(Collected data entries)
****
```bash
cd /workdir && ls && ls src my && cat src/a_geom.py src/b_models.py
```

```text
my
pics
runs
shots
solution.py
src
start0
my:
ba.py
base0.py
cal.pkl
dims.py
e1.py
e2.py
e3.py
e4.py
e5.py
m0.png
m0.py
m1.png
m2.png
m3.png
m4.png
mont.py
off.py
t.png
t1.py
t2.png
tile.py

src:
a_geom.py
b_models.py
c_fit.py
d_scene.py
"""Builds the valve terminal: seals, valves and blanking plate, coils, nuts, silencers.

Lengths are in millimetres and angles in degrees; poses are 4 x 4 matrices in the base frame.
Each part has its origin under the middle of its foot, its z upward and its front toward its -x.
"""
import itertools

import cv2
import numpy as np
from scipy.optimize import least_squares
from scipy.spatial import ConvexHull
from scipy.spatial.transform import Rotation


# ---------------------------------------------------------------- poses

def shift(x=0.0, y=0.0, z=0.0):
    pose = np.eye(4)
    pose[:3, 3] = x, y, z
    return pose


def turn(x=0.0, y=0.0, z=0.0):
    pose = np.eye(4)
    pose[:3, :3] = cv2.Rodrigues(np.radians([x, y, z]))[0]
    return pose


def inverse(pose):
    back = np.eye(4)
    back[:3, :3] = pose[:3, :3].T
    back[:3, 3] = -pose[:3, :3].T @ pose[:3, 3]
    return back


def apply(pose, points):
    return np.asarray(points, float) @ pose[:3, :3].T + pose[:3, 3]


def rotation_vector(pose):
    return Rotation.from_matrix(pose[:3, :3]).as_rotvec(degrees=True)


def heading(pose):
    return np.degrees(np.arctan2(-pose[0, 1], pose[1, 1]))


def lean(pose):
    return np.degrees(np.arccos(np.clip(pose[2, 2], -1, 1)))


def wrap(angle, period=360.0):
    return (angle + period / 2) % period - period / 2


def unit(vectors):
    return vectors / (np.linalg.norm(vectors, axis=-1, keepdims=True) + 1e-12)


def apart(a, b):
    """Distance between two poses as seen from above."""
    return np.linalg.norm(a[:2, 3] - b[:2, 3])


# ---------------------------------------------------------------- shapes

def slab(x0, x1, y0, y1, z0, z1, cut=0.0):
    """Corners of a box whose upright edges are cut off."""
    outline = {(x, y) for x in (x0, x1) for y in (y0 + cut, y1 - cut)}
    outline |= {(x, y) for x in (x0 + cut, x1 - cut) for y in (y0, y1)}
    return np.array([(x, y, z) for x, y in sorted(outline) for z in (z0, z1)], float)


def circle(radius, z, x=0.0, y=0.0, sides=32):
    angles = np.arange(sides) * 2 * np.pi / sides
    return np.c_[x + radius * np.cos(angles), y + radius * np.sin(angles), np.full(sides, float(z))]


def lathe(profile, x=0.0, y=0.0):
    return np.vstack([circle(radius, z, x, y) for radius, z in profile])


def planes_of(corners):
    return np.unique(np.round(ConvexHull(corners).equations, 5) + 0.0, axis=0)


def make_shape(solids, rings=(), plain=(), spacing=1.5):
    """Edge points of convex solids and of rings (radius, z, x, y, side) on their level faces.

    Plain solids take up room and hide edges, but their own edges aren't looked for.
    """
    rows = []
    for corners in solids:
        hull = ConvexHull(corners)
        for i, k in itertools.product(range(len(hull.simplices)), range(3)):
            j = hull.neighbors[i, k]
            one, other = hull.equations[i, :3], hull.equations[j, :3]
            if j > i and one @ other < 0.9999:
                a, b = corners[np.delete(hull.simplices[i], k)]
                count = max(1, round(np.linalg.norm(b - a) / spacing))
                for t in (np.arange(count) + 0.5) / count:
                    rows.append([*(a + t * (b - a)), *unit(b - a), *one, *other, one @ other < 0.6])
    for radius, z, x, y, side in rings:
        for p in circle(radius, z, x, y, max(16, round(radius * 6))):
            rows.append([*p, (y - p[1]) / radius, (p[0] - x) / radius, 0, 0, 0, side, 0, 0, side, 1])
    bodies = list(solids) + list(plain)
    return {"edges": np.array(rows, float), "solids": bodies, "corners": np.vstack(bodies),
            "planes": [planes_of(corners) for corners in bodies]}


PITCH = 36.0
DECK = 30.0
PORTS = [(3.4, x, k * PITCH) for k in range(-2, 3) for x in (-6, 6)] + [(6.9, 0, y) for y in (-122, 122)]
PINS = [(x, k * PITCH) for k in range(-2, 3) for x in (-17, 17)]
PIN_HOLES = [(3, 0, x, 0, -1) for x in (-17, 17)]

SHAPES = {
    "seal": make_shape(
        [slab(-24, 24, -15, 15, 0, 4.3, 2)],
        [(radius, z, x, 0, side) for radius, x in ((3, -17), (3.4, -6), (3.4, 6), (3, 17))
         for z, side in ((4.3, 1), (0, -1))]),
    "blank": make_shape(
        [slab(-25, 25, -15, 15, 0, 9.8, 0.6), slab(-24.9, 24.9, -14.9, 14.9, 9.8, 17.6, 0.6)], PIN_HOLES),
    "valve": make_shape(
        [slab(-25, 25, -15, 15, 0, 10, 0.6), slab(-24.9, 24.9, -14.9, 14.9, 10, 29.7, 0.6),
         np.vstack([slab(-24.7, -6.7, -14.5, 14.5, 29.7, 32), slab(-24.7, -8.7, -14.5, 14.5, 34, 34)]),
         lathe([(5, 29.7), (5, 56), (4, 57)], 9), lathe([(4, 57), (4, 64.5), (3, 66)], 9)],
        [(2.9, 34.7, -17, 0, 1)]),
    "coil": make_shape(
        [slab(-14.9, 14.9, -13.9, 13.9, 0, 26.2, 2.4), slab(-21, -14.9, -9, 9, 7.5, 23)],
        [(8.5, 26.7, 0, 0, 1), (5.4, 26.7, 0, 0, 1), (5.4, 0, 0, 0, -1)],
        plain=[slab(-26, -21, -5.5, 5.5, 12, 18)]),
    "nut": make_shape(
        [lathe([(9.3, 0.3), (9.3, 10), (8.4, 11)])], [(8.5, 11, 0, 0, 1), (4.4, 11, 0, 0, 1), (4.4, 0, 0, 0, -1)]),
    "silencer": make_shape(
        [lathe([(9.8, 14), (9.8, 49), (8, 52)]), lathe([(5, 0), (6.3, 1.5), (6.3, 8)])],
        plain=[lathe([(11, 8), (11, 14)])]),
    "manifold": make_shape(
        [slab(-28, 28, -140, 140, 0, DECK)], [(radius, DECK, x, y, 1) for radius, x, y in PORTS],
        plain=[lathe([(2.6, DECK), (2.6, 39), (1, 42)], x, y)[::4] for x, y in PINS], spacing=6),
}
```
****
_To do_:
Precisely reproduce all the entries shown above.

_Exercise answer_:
```bash
cd /workdir && ls && ls src my && cat src/a_geom.py src/b_models.py
```

```text
my
pics
runs
shots
solution.py
src
start0
my:
ba.py
base0.py
cal.pkl
dims.py
e1.py
e2.py
e3.py
e4.py
e5.py
m0.png
m0.py
m1.png
m2.png
m3.png
m4.png
mont.py
off.py
t.png
t1.py
t2.png
tile.py

src:
a_geom.py
b_models.py
c_fit.py
d_scene.py
"""Builds the valve terminal: seals, valves and blanking plate, coils, nuts, silencers.

Lengths are in millimetres and angles in degrees; poses are 4 x 4 matrices in the base frame.
Each part has its origin under the middle of its foot, its z upward and its front toward its -x.
"""
import itertools

import cv2
import numpy as np
from scipy.optimize import least_squares
from scipy.spatial import ConvexHull
from scipy.spatial.transform import Rotation


# ---------------------------------------------------------------- poses

def shift(x=0.0, y=0.0, z=0.0):
    pose = np.eye(4)
    pose[:3, 3] = x, y, z
    return pose


def turn(x=0.0, y=0.0, z=0.0):
    pose = np.eye(4)
    pose[:3, :3] = cv2.Rodrigues(np.radians([x, y, z]))[0]
    return pose


def inverse(pose):
    back = np.eye(4)
    back[:3, :3] = pose[:3, :3].T
    back[:3, 3] = -pose[:3, :3].T @ pose[:3, 3]
    return back


def apply(pose, points):
    return np.asarray(points, float) @ pose[:3, :3].T + pose[:3, 3]


def rotation_vector(pose):
    return Rotation.from_matrix(pose[:3, :3]).as_rotvec(degrees=True)


def heading(pose):
    return np.degrees(np.arctan2(-pose[0, 1], pose[1, 1]))


def lean(pose):
    return np.degrees(np.arccos(np.clip(pose[2, 2], -1, 1)))


def wrap(angle, period=360.0):
    return (angle + period / 2) % period - period / 2


def unit(vectors):
    return vectors / (np.linalg.norm(vectors, axis=-1, keepdims=True) + 1e-12)


def apart(a, b):
    """Distance between two poses as seen from above."""
    return np.linalg.norm(a[:2, 3] - b[:2, 3])


# ---------------------------------------------------------------- shapes

def slab(x0, x1, y0, y1, z0, z1, cut=0.0):
    """Corners of a box whose upright edges are cut off."""
    outline = {(x, y) for x in (x0, x1) for y in (y0 + cut, y1 - cut)}
    outline |= {(x, y) for x in (x0 + cut, x1 - cut) for y in (y0, y1)}
    return np.array([(x, y, z) for x, y in sorted(outline) for z in (z0, z1)], float)


def circle(radius, z, x=0.0, y=0.0, sides=32):
    angles = np.arange(sides) * 2 * np.pi / sides
    return np.c_[x + radius * np.cos(angles), y + radius * np.sin(angles), np.full(sides, float(z))]


def lathe(profile, x=0.0, y=0.0):
    return np.vstack([circle(radius, z, x, y) for radius, z in profile])


def planes_of(corners):
    return np.unique(np.round(ConvexHull(corners).equations, 5) + 0.0, axis=0)


def make_shape(solids, rings=(), plain=(), spacing=1.5):
    """Edge points of convex solids and of rings (radius, z, x, y, side) on their level faces.

    Plain solids take up room and hide edges, but their own edges aren't looked for.
    """
    rows = []
    for corners in solids:
        hull = ConvexHull(corners)
        for i, k in itertools.product(range(len(hull.simplices)), range(3)):
            j = hull.neighbors[i, k]
            one, other = hull.equations[i, :3], hull.equations[j, :3]
            if j > i and one @ other < 0.9999:
                a, b = corners[np.delete(hull.simplices[i], k)]
                count = max(1, round(np.linalg.norm(b - a) / spacing))
                for t in (np.arange(count) + 0.5) / count:
                    rows.append([*(a + t * (b - a)), *unit(b - a), *one, *other, one @ other < 0.6])
    for radius, z, x, y, side in rings:
        for p in circle(radius, z, x, y, max(16, round(radius * 6))):
            rows.append([*p, (y - p[1]) / radius, (p[0] - x) / radius, 0, 0, 0, side, 0, 0, side, 1])
    bodies = list(solids) + list(plain)
    return {"edges": np.array(rows, float), "solids": bodies, "corners": np.vstack(bodies),
            "planes": [planes_of(corners) for corners in bodies]}


PITCH = 36.0
DECK = 30.0
PORTS = [(3.4, x, k * PITCH) for k in range(-2, 3) for x in (-6, 6)] + [(6.9, 0, y) for y in (-122, 122)]
PINS = [(x, k * PITCH) for k in range(-2, 3) for x in (-17, 17)]
PIN_HOLES = [(3, 0, x, 0, -1) for x in (-17, 17)]

SHAPES = {
    "seal": make_shape(
        [slab(-24, 24, -15, 15, 0, 4.3, 2)],
        [(radius, z, x, 0, side) for radius, x in ((3, -17), (3.4, -6), (3.4, 6), (3, 17))
         for z, side in ((4.3, 1), (0, -1))]),
    "blank": make_shape(
        [slab(-25, 25, -15, 15, 0, 9.8, 0.6), slab(-24.9, 24.9, -14.9, 14.9, 9.8, 17.6, 0.6)], PIN_HOLES),
    "valve": make_shape(
        [slab(-25, 25, -15, 15, 0, 10, 0.6), slab(-24.9, 24.9, -14.9, 14.9, 10, 29.7, 0.6),
         np.vstack([slab(-24.7, -6.7, -14.5, 14.5, 29.7, 32), slab(-24.7, -8.7, -14.5, 14.5, 34, 34)]),
         lathe([(5, 29.7), (5, 56), (4, 57)], 9), lathe([(4, 57), (4, 64.5), (3, 66)], 9)],
        [(2.9, 34.7, -17, 0, 1)]),
    "coil": make_shape(
        [slab(-14.9, 14.9, -13.9, 13.9, 0, 26.2, 2.4), slab(-21, -14.9, -9, 9, 7.5, 23)],
        [(8.5, 26.7, 0, 0, 1), (5.4, 26.7, 0, 0, 1), (5.4, 0, 0, 0, -1)],
        plain=[slab(-26, -21, -5.5, 5.5, 12, 18)]),
    "nut": make_shape(
        [lathe([(9.3, 0.3), (9.3, 10), (8.4, 11)])], [(8.5, 11, 0, 0, 1), (4.4, 11, 0, 0, 1), (4.4, 0, 0, 0, -1)]),
    "silencer": make_shape(
        [lathe([(9.8, 14), (9.8, 49), (8, 52)]), lathe([(5, 0), (6.3, 1.5), (6.3, 8)])],
        plain=[lathe([(11, 8), (11, 14)])]),
    "manifold": make_shape(
        [slab(-28, 28, -140, 140, 0, DECK)], [(radius, DECK, x, y, 1) for radius, x, y in PORTS],
        plain=[lathe([(2.6, DECK), (2.6, 39), (1, 42)], x, y)[::4] for x, y in PINS], spacing=6),
}
```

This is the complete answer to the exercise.